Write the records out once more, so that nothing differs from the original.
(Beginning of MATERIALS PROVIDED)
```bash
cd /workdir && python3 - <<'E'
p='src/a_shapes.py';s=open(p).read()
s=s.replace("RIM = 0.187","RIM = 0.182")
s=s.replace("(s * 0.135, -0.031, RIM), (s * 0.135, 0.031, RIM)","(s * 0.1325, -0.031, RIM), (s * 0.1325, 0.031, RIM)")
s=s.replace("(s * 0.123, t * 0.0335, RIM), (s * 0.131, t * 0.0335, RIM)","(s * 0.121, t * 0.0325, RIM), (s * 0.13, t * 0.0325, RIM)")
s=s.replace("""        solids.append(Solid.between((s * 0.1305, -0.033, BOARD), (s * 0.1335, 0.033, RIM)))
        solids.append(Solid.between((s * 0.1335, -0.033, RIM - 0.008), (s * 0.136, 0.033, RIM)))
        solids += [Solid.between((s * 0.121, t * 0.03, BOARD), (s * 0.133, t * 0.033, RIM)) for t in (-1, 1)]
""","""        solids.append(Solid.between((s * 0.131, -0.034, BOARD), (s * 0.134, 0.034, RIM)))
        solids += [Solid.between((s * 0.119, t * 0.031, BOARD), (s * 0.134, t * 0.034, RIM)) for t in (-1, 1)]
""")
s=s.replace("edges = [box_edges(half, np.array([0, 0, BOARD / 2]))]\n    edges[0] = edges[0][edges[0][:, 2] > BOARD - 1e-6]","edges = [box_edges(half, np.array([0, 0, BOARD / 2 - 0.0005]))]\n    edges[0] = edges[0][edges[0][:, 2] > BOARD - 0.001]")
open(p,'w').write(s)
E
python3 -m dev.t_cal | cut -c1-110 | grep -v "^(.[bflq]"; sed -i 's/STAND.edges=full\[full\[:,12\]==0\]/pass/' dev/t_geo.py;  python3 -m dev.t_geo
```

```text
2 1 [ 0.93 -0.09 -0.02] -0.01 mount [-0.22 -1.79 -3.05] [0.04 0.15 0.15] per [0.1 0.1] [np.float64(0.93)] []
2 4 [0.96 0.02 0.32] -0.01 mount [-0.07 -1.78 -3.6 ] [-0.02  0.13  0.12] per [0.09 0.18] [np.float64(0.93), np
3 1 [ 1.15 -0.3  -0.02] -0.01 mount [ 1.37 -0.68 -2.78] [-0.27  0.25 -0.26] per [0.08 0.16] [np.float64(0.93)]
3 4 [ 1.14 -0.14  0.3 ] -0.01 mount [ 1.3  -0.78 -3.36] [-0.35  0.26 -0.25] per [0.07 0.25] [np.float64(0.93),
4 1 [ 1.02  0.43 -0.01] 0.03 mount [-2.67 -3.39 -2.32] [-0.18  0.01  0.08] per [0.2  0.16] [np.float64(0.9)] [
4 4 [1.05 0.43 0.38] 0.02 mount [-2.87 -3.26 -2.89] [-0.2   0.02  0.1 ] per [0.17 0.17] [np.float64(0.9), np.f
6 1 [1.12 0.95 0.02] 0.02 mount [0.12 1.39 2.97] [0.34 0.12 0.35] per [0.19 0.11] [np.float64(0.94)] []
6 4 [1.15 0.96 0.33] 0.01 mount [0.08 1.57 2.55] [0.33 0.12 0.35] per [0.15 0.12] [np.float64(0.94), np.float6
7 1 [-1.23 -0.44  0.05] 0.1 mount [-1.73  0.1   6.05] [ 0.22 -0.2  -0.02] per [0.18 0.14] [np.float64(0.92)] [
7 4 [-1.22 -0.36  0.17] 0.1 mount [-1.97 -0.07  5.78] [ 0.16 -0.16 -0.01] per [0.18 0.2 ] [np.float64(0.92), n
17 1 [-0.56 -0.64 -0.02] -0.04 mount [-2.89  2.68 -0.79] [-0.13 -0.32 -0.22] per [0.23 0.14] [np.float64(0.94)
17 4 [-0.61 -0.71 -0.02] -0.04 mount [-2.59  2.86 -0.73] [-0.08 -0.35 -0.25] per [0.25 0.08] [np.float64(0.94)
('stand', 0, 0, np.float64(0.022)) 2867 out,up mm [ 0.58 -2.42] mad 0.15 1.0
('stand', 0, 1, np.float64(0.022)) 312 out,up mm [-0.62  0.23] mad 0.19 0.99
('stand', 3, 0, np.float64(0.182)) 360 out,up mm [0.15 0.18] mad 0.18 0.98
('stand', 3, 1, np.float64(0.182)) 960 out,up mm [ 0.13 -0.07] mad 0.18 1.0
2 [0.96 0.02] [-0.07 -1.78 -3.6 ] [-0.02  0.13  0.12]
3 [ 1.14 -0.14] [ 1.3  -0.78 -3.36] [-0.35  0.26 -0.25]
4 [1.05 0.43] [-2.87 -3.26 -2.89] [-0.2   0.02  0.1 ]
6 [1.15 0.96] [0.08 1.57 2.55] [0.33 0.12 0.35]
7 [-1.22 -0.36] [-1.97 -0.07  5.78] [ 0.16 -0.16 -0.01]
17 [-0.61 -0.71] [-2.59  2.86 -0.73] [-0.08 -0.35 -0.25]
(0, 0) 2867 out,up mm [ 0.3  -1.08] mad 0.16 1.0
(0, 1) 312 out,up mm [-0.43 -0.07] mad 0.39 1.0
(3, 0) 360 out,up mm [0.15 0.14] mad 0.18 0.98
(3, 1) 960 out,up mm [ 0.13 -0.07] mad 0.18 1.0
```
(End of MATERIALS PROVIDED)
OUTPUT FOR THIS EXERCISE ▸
```bash
cd /workdir && python3 - <<'E'
p='src/a_shapes.py';s=open(p).read()
s=s.replace("RIM = 0.187","RIM = 0.182")
s=s.replace("(s * 0.135, -0.031, RIM), (s * 0.135, 0.031, RIM)","(s * 0.1325, -0.031, RIM), (s * 0.1325, 0.031, RIM)")
s=s.replace("(s * 0.123, t * 0.0335, RIM), (s * 0.131, t * 0.0335, RIM)","(s * 0.121, t * 0.0325, RIM), (s * 0.13, t * 0.0325, RIM)")
s=s.replace("""        solids.append(Solid.between((s * 0.1305, -0.033, BOARD), (s * 0.1335, 0.033, RIM)))
        solids.append(Solid.between((s * 0.1335, -0.033, RIM - 0.008), (s * 0.136, 0.033, RIM)))
        solids += [Solid.between((s * 0.121, t * 0.03, BOARD), (s * 0.133, t * 0.033, RIM)) for t in (-1, 1)]
""","""        solids.append(Solid.between((s * 0.131, -0.034, BOARD), (s * 0.134, 0.034, RIM)))
        solids += [Solid.between((s * 0.119, t * 0.031, BOARD), (s * 0.134, t * 0.034, RIM)) for t in (-1, 1)]
""")
s=s.replace("edges = [box_edges(half, np.array([0, 0, BOARD / 2]))]\n    edges[0] = edges[0][edges[0][:, 2] > BOARD - 1e-6]","edges = [box_edges(half, np.array([0, 0, BOARD / 2 - 0.0005]))]\n    edges[0] = edges[0][edges[0][:, 2] > BOARD - 0.001]")
open(p,'w').write(s)
E
python3 -m dev.t_cal | cut -c1-110 | grep -v "^(.[bflq]"; sed -i 's/STAND.edges=full\[full\[:,12\]==0\]/pass/' dev/t_geo.py;  python3 -m dev.t_geo
```

```text
2 1 [ 0.93 -0.09 -0.02] -0.01 mount [-0.22 -1.79 -3.05] [0.04 0.15 0.15] per [0.1 0.1] [np.float64(0.93)] []
2 4 [0.96 0.02 0.32] -0.01 mount [-0.07 -1.78 -3.6 ] [-0.02  0.13  0.12] per [0.09 0.18] [np.float64(0.93), np
3 1 [ 1.15 -0.3  -0.02] -0.01 mount [ 1.37 -0.68 -2.78] [-0.27  0.25 -0.26] per [0.08 0.16] [np.float64(0.93)]
3 4 [ 1.14 -0.14  0.3 ] -0.01 mount [ 1.3  -0.78 -3.36] [-0.35  0.26 -0.25] per [0.07 0.25] [np.float64(0.93),
4 1 [ 1.02  0.43 -0.01] 0.03 mount [-2.67 -3.39 -2.32] [-0.18  0.01  0.08] per [0.2  0.16] [np.float64(0.9)] [
4 4 [1.05 0.43 0.38] 0.02 mount [-2.87 -3.26 -2.89] [-0.2   0.02  0.1 ] per [0.17 0.17] [np.float64(0.9), np.f
6 1 [1.12 0.95 0.02] 0.02 mount [0.12 1.39 2.97] [0.34 0.12 0.35] per [0.19 0.11] [np.float64(0.94)] []
6 4 [1.15 0.96 0.33] 0.01 mount [0.08 1.57 2.55] [0.33 0.12 0.35] per [0.15 0.12] [np.float64(0.94), np.float6
7 1 [-1.23 -0.44  0.05] 0.1 mount [-1.73  0.1   6.05] [ 0.22 -0.2  -0.02] per [0.18 0.14] [np.float64(0.92)] [
7 4 [-1.22 -0.36  0.17] 0.1 mount [-1.97 -0.07  5.78] [ 0.16 -0.16 -0.01] per [0.18 0.2 ] [np.float64(0.92), n
17 1 [-0.56 -0.64 -0.02] -0.04 mount [-2.89  2.68 -0.79] [-0.13 -0.32 -0.22] per [0.23 0.14] [np.float64(0.94)
17 4 [-0.61 -0.71 -0.02] -0.04 mount [-2.59  2.86 -0.73] [-0.08 -0.35 -0.25] per [0.25 0.08] [np.float64(0.94)
('stand', 0, 0, np.float64(0.022)) 2867 out,up mm [ 0.58 -2.42] mad 0.15 1.0
('stand', 0, 1, np.float64(0.022)) 312 out,up mm [-0.62  0.23] mad 0.19 0.99
('stand', 3, 0, np.float64(0.182)) 360 out,up mm [0.15 0.18] mad 0.18 0.98
('stand', 3, 1, np.float64(0.182)) 960 out,up mm [ 0.13 -0.07] mad 0.18 1.0
2 [0.96 0.02] [-0.07 -1.78 -3.6 ] [-0.02  0.13  0.12]
3 [ 1.14 -0.14] [ 1.3  -0.78 -3.36] [-0.35  0.26 -0.25]
4 [1.05 0.43] [-2.87 -3.26 -2.89] [-0.2   0.02  0.1 ]
6 [1.15 0.96] [0.08 1.57 2.55] [0.33 0.12 0.35]
7 [-1.22 -0.36] [-1.97 -0.07  5.78] [ 0.16 -0.16 -0.01]
17 [-0.61 -0.71] [-2.59  2.86 -0.73] [-0.08 -0.35 -0.25]
(0, 0) 2867 out,up mm [ 0.3  -1.08] mad 0.16 1.0
(0, 1) 312 out,up mm [-0.43 -0.07] mad 0.39 1.0
(3, 0) 360 out,up mm [0.15 0.14] mad 0.18 0.98
(3, 1) 960 out,up mm [ 0.13 -0.07] mad 0.18 1.0
```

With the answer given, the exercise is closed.